What all of this finally explained
With the full picture in hand, a stack of things that used to annoy me turned into plain cause and effect.
| What you see | What is actually happening | What I do about it |
|---|---|---|
| The bot forgets something you established | The box filled and those lines dropped | Tighten the permanent block, or add a Lorebook entry to catch it |
| The character writes your dialogue and actions for you | Nothing in the script told it to stop | Add a "do not write for me" line to the prompt or Chat Memory |
| The same bot feels brilliant for a friend, flat for you | You are running different models | Check which model each of you uses before blaming the card |
| The platform has an uncensored reputation | No hidden filter-free brain exists; freedom comes from the model and the prompt | Pick the model and write the prompt that fit what you want |
My paramedic remembers her brother now. I rebuilt her with a lean permanent block, moved the heavy backstory into Lorebook entries keyed to the people and places in her life, then pointed the chat at a model with a roomier box. Two hundred messages deep, she still knows who I am, what I do for a living, why I deflect with bad jokes, and why I go quiet when someone mentions the hospital. Nothing about the platform got smarter between that forgotten greeting and now. I stopped fighting the way it works and started packing the box on purpose.
The bottom line
Janitor AI is not smart and it is not stupid. It is literal. Every reply is only as good as the block of text you hand it, and the platform trusts you to build that block well.

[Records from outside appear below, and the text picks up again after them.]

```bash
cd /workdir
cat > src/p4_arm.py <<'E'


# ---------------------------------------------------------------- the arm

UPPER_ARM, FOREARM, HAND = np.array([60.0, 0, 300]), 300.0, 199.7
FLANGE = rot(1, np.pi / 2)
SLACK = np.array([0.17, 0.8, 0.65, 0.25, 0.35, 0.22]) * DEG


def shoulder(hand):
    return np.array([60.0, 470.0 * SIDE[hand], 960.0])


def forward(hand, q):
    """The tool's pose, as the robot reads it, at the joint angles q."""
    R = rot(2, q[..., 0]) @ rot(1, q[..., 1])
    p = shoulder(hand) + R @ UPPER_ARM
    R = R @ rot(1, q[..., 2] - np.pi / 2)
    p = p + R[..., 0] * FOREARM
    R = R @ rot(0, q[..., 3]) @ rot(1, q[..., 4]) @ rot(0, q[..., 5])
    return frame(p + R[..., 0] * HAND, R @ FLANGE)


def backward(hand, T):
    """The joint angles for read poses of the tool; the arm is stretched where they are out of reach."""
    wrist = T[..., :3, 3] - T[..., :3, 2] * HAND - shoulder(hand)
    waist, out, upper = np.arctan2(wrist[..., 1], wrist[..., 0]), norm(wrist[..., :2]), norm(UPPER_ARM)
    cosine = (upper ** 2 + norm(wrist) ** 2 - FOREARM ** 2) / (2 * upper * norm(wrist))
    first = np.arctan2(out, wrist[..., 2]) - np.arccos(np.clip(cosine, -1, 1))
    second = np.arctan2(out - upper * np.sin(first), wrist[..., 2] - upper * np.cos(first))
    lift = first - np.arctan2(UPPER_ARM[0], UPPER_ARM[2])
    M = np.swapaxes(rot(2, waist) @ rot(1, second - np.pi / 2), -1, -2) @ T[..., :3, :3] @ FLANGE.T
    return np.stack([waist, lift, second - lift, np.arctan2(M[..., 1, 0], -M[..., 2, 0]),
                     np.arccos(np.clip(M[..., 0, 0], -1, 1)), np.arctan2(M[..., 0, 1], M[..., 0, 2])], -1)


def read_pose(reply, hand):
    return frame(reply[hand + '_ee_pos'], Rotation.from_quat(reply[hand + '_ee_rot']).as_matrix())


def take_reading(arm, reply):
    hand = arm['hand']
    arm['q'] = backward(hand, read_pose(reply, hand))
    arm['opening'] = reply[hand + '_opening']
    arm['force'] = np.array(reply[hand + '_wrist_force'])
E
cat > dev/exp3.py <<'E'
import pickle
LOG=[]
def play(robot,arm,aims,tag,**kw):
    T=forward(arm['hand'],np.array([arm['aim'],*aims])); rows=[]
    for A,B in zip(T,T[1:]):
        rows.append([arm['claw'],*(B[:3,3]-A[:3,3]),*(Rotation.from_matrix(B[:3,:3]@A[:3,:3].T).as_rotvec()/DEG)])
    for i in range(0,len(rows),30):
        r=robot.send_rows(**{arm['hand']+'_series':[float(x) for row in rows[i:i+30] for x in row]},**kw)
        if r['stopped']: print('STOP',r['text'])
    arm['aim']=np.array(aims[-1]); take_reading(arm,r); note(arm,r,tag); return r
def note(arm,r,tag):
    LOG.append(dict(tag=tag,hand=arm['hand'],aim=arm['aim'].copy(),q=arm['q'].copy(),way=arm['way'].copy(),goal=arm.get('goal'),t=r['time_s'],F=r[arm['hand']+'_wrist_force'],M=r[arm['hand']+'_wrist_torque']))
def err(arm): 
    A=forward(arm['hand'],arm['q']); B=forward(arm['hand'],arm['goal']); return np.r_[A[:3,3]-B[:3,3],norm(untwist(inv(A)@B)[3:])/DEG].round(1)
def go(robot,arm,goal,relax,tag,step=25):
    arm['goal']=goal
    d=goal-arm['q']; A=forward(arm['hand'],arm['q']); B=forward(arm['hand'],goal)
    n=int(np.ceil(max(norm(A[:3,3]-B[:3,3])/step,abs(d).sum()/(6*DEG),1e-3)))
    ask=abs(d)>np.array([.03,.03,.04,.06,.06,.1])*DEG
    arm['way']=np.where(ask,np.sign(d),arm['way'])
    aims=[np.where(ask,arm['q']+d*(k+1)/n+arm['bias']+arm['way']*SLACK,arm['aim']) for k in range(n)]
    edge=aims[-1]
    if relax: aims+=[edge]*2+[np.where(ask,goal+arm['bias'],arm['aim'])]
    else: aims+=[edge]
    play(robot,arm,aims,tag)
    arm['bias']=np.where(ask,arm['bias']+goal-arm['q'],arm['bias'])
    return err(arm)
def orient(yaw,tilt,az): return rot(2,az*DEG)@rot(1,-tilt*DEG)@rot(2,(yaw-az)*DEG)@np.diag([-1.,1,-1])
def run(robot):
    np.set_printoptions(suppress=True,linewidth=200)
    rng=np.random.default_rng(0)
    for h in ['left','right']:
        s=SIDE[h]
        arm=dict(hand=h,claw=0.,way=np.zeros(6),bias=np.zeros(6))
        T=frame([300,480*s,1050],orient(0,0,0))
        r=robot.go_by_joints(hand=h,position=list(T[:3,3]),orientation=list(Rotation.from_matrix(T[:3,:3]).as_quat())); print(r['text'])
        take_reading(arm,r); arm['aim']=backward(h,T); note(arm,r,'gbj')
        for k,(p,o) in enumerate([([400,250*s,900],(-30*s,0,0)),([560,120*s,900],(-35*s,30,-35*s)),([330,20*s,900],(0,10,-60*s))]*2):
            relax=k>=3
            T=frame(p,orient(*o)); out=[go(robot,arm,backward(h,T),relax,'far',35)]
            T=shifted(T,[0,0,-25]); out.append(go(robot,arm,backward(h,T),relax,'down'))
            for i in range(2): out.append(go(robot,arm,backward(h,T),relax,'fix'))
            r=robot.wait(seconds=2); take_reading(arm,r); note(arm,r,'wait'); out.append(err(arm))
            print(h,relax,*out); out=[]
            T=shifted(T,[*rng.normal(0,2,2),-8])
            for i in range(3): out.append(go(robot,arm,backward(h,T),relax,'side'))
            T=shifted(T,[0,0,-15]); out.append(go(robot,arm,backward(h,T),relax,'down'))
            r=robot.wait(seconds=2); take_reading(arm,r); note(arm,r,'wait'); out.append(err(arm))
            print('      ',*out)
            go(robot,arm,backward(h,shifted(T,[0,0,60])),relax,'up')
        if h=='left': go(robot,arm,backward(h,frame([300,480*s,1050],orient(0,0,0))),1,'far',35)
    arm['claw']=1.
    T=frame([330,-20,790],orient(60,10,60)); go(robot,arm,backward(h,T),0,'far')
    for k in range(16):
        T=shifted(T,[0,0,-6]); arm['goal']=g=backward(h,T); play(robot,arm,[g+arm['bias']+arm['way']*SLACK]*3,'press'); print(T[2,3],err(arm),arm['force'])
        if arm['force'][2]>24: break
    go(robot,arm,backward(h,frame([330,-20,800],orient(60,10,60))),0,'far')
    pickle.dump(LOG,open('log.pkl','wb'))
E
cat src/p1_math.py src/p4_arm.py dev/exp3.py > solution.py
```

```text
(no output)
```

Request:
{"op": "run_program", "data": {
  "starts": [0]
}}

Almost every complaint I read online traces back to someone fighting the architecture instead of using it. They write a 4,000-token character and wonder why it forgets. They stay on the free model and assume the platform is broken. They blame the bot for speaking in their voice when a single instruction would have stopped it. Once you know what goes into the box and what falls out, those problems stop being mysteries and turn into settings you control.
That is the strange charm of the place. It hands you the raw machinery and steps out of the way. Learn to feed it, and the same system that forgot my name will hold a character together better than I can hold the memory of one myself.